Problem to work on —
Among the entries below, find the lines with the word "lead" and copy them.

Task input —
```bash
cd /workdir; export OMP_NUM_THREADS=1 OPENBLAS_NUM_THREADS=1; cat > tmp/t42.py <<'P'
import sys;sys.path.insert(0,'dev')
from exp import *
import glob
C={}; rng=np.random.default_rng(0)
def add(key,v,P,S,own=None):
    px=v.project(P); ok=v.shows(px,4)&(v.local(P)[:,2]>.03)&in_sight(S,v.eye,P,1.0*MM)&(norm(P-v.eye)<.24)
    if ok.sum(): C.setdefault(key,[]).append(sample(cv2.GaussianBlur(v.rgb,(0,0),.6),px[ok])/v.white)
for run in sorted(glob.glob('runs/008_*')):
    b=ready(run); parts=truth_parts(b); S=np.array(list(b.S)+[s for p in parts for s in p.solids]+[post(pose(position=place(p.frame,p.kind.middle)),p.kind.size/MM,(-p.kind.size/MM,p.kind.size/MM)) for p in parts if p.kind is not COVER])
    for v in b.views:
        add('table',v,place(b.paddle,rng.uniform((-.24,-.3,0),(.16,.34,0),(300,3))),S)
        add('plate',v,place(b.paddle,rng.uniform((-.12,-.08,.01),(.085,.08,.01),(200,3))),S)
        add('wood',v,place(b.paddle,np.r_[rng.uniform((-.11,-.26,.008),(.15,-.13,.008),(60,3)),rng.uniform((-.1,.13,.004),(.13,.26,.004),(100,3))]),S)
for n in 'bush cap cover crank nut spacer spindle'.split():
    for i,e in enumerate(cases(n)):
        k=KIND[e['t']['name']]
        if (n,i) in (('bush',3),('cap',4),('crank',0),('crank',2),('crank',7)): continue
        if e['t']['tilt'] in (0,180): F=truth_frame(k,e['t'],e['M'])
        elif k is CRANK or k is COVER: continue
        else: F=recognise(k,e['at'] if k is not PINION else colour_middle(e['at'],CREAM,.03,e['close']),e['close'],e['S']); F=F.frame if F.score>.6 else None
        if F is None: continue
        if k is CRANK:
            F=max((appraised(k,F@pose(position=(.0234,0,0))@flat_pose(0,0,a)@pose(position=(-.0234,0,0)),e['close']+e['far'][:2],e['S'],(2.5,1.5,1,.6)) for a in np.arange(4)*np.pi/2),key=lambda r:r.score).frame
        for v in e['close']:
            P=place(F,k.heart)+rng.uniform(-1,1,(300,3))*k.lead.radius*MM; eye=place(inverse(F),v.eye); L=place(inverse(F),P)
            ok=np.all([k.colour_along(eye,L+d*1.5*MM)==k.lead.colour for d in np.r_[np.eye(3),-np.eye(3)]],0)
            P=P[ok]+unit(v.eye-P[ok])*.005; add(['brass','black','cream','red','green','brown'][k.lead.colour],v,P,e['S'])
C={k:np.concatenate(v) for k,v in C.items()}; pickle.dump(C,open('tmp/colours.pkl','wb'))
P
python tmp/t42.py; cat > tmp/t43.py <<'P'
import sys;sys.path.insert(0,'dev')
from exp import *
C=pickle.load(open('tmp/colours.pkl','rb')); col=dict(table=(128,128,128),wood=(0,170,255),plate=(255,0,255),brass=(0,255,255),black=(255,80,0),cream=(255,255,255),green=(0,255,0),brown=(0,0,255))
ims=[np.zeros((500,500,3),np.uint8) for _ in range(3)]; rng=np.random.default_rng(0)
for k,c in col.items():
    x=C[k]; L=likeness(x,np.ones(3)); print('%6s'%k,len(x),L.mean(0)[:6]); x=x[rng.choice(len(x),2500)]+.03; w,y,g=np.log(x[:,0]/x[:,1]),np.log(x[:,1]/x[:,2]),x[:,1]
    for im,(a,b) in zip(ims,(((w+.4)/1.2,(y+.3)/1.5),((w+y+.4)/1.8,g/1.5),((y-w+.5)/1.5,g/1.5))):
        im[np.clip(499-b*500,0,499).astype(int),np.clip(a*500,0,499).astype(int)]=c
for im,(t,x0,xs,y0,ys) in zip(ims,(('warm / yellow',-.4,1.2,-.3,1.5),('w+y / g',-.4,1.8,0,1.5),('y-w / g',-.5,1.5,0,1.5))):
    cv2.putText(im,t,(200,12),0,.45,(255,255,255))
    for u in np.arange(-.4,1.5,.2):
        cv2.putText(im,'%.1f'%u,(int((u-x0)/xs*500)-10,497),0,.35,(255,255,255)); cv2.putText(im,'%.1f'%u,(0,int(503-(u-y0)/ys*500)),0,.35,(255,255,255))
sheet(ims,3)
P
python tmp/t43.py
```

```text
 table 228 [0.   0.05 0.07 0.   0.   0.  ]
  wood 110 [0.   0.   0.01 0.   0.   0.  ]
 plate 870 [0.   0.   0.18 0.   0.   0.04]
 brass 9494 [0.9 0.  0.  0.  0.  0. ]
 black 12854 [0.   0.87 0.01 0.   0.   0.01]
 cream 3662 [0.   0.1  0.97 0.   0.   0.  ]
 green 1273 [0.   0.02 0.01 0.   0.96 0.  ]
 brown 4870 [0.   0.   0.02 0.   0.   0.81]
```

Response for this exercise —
            P=place(F,k.heart)+rng.uniform(-1,1,(300,3))*k.lead.radius*MM; eye=place(inverse(F),v.eye); L=place(inverse(F),P)
            ok=np.all([k.colour_along(eye,L+d*1.5*MM)==k.lead.colour for d in np.r_[np.eye(3),-np.eye(3)]],0)
            P=P[ok]+unit(v.eye-P[ok])*.005; add(['brass','black','cream','red','green','brown'][k.lead.colour],v,P,e['S'])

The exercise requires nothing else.